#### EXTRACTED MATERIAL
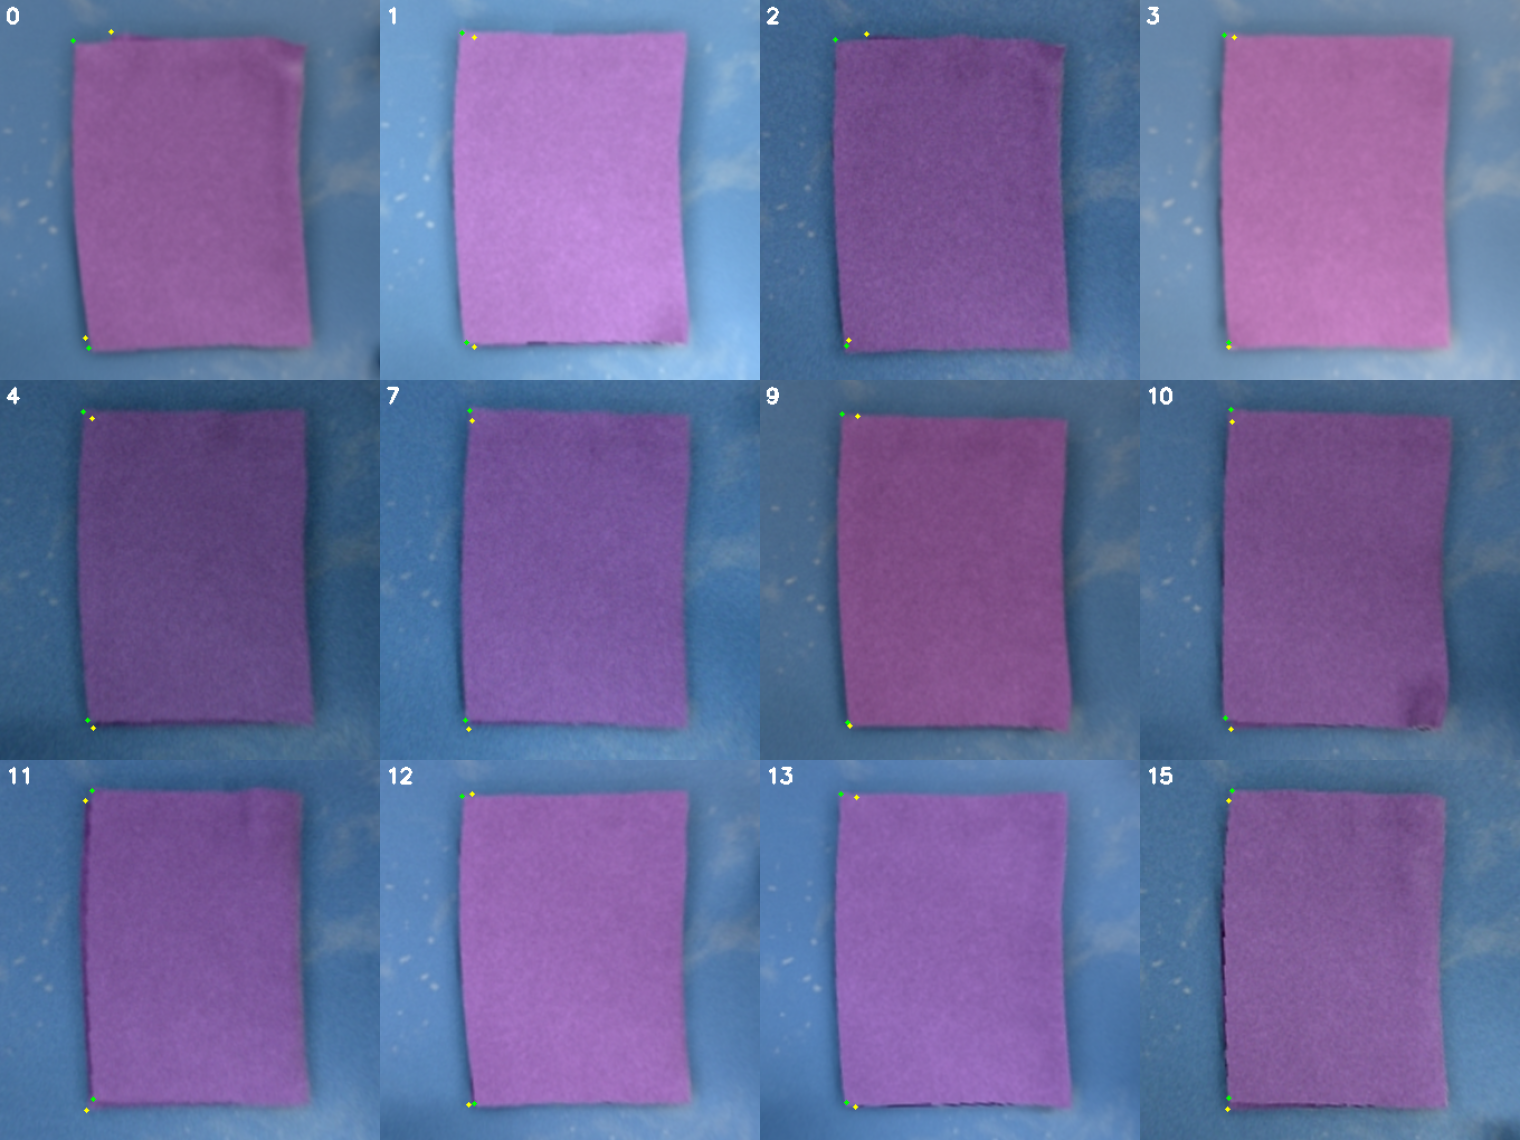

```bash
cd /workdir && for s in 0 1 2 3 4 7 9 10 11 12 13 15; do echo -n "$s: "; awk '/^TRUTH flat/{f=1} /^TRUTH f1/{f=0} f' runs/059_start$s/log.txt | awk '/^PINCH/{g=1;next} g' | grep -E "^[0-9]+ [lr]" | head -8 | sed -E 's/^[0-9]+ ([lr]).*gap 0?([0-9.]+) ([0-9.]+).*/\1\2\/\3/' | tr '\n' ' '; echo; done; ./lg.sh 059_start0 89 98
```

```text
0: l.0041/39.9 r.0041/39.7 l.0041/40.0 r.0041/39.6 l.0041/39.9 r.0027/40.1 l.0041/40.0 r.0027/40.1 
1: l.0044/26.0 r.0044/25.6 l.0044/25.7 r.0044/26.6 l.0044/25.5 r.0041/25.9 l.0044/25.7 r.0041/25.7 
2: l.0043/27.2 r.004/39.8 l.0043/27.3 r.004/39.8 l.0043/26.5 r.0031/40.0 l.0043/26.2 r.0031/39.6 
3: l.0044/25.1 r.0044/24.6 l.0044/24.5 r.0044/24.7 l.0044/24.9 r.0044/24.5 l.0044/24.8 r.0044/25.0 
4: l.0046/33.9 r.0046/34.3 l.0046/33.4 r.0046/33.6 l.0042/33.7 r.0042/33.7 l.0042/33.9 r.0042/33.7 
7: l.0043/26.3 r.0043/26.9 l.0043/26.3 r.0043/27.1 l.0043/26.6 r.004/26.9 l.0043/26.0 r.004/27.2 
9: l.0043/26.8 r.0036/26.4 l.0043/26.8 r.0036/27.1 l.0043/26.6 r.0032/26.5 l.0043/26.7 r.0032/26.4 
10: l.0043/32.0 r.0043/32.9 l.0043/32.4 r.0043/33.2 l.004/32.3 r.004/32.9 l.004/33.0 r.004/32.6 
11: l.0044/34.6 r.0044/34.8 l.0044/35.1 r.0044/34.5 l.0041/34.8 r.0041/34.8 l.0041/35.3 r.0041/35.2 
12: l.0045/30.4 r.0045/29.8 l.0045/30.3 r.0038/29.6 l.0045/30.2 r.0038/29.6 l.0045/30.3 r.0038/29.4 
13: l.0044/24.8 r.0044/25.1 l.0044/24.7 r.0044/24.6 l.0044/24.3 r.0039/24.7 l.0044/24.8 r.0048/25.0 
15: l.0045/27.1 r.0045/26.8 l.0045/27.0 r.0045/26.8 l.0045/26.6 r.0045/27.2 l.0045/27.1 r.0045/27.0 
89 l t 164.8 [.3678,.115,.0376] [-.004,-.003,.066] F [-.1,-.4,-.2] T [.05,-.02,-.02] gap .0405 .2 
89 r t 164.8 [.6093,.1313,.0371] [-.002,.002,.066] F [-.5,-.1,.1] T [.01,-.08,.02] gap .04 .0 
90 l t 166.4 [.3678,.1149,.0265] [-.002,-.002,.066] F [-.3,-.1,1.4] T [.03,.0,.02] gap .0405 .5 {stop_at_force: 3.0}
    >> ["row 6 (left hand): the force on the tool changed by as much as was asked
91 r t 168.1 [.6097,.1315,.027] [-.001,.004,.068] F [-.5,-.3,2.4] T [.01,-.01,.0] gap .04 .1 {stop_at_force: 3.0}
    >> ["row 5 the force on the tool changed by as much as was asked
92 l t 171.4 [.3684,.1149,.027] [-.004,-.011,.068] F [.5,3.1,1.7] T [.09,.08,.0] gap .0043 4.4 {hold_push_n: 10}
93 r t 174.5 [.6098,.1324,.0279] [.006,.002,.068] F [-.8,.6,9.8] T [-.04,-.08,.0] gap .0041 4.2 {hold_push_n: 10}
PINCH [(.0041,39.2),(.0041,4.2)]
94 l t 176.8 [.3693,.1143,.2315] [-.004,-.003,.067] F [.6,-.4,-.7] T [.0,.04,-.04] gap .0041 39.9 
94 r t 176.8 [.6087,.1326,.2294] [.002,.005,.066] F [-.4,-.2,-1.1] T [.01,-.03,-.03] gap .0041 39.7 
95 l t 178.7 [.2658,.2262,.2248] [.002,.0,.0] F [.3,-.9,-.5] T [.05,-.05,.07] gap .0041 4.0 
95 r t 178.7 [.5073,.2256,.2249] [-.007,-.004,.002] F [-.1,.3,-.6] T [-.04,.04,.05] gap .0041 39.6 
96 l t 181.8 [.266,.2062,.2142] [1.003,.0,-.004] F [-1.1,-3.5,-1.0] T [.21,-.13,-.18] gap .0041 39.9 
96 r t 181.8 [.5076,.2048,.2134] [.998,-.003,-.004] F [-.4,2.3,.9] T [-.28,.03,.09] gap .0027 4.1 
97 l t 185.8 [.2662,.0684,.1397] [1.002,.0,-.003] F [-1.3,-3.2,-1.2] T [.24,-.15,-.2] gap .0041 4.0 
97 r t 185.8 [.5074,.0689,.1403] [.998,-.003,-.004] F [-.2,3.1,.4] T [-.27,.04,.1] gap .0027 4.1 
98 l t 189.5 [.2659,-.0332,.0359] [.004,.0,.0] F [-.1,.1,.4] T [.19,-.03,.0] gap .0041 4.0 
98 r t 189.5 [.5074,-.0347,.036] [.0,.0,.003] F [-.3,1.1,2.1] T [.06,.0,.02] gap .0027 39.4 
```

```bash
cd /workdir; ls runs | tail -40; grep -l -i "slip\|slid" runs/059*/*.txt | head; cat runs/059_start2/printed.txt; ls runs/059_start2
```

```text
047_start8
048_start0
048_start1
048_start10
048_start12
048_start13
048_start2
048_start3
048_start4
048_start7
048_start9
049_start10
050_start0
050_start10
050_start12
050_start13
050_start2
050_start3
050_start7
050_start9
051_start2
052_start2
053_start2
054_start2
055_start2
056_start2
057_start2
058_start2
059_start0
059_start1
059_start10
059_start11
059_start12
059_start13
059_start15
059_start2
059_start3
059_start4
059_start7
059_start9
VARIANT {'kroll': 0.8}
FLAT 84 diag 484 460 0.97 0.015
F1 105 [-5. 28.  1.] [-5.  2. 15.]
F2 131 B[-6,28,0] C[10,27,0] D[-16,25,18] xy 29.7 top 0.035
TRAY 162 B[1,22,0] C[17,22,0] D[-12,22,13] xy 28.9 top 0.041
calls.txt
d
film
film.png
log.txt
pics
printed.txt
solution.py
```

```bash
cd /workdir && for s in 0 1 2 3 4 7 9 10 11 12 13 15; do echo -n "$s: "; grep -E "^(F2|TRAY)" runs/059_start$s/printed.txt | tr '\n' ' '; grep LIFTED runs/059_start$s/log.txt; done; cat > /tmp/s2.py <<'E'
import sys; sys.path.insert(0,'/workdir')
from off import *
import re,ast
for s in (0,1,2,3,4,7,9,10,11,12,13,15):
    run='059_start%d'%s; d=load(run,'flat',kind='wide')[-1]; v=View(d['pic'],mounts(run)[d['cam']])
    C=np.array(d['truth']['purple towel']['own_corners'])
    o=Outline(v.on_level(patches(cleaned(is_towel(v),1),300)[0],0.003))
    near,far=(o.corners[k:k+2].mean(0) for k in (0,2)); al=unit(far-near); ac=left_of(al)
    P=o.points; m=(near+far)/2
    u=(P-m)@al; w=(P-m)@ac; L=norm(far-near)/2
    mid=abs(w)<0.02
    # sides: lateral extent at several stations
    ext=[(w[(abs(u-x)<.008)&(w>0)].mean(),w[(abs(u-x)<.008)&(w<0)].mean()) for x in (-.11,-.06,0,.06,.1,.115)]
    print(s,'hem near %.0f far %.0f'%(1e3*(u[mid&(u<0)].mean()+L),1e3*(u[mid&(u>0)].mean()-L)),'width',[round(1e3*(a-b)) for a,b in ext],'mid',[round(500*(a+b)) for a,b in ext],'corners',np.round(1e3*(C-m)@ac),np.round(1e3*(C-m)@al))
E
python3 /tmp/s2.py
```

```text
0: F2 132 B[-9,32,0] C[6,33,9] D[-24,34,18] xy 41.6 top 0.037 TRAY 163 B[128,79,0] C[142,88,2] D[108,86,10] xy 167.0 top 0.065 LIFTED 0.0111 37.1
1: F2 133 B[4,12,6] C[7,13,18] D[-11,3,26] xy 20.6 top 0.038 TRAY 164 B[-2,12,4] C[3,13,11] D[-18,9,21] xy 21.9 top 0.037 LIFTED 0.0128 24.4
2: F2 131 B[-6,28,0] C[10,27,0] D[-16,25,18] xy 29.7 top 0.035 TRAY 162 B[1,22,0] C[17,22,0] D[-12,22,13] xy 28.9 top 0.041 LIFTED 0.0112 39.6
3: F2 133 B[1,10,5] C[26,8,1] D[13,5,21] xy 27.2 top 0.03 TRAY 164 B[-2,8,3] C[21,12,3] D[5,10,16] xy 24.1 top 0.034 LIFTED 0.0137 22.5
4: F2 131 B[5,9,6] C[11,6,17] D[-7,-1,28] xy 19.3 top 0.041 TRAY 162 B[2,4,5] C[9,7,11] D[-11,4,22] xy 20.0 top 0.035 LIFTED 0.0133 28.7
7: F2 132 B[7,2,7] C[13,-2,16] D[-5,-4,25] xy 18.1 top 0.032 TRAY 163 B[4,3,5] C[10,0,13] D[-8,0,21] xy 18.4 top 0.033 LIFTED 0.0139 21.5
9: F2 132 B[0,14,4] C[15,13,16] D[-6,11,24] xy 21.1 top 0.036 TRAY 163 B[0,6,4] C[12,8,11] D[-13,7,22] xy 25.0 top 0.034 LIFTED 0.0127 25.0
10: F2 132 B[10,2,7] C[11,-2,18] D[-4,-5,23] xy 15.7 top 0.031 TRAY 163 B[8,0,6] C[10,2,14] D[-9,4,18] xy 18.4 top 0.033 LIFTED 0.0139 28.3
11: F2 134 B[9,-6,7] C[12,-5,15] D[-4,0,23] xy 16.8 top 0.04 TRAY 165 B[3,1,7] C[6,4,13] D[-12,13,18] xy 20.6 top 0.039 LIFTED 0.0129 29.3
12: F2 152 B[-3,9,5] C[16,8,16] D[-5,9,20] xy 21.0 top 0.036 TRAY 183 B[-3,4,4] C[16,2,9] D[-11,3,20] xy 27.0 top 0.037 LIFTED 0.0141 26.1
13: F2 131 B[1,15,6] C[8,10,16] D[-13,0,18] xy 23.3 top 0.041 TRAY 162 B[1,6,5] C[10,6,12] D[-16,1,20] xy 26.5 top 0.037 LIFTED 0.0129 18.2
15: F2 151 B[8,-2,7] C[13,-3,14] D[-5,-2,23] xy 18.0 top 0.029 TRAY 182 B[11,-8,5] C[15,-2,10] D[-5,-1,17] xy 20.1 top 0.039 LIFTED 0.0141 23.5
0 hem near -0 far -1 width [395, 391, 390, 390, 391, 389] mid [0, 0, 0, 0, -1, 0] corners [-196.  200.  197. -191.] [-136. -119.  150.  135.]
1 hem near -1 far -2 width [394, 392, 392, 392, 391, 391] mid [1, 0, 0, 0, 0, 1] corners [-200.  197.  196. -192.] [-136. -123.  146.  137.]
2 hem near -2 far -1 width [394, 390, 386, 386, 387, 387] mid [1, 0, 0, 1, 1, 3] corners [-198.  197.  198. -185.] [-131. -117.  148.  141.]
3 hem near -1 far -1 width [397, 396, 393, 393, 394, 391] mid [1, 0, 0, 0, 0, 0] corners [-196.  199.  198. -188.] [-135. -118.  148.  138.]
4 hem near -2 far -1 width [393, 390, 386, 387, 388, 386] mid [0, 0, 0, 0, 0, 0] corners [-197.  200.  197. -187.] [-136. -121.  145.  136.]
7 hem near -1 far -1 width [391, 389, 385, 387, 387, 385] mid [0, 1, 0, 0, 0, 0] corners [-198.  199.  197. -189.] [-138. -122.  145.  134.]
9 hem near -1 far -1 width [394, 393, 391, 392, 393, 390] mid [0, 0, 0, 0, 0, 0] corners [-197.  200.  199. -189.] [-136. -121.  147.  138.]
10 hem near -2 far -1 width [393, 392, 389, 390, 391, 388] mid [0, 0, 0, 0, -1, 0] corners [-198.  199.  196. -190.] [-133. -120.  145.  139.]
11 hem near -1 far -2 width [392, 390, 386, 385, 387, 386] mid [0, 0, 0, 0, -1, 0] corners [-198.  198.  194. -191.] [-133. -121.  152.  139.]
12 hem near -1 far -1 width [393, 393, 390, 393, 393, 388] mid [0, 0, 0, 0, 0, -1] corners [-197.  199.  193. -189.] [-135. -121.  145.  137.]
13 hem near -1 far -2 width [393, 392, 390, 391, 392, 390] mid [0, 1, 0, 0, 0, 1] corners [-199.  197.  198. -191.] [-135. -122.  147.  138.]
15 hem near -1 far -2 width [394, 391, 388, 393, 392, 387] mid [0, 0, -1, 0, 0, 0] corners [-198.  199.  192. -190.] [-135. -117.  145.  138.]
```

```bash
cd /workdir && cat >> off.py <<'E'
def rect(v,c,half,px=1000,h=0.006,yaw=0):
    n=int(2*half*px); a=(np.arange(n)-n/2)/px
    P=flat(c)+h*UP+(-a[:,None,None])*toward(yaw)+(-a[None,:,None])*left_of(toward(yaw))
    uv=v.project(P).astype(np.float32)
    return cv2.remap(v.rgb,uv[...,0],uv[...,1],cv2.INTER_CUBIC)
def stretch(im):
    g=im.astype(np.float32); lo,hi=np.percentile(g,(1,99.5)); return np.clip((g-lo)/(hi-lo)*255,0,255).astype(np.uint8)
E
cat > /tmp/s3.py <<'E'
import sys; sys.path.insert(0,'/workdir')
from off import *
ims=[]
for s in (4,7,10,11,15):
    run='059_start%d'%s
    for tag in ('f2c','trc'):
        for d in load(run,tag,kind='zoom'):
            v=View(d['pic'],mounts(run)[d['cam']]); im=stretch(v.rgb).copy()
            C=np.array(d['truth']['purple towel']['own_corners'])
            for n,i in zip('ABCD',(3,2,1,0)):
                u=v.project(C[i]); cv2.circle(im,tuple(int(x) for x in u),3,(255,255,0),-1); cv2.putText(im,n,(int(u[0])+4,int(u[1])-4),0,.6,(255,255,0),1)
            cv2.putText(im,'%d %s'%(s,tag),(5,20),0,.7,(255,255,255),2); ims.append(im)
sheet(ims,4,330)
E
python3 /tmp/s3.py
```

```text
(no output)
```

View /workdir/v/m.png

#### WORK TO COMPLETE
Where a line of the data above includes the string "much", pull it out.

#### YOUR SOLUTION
    >> ["row 6 (left hand): the force on the tool changed by as much as was asked
    >> ["row 5 the force on the tool changed by as much as was asked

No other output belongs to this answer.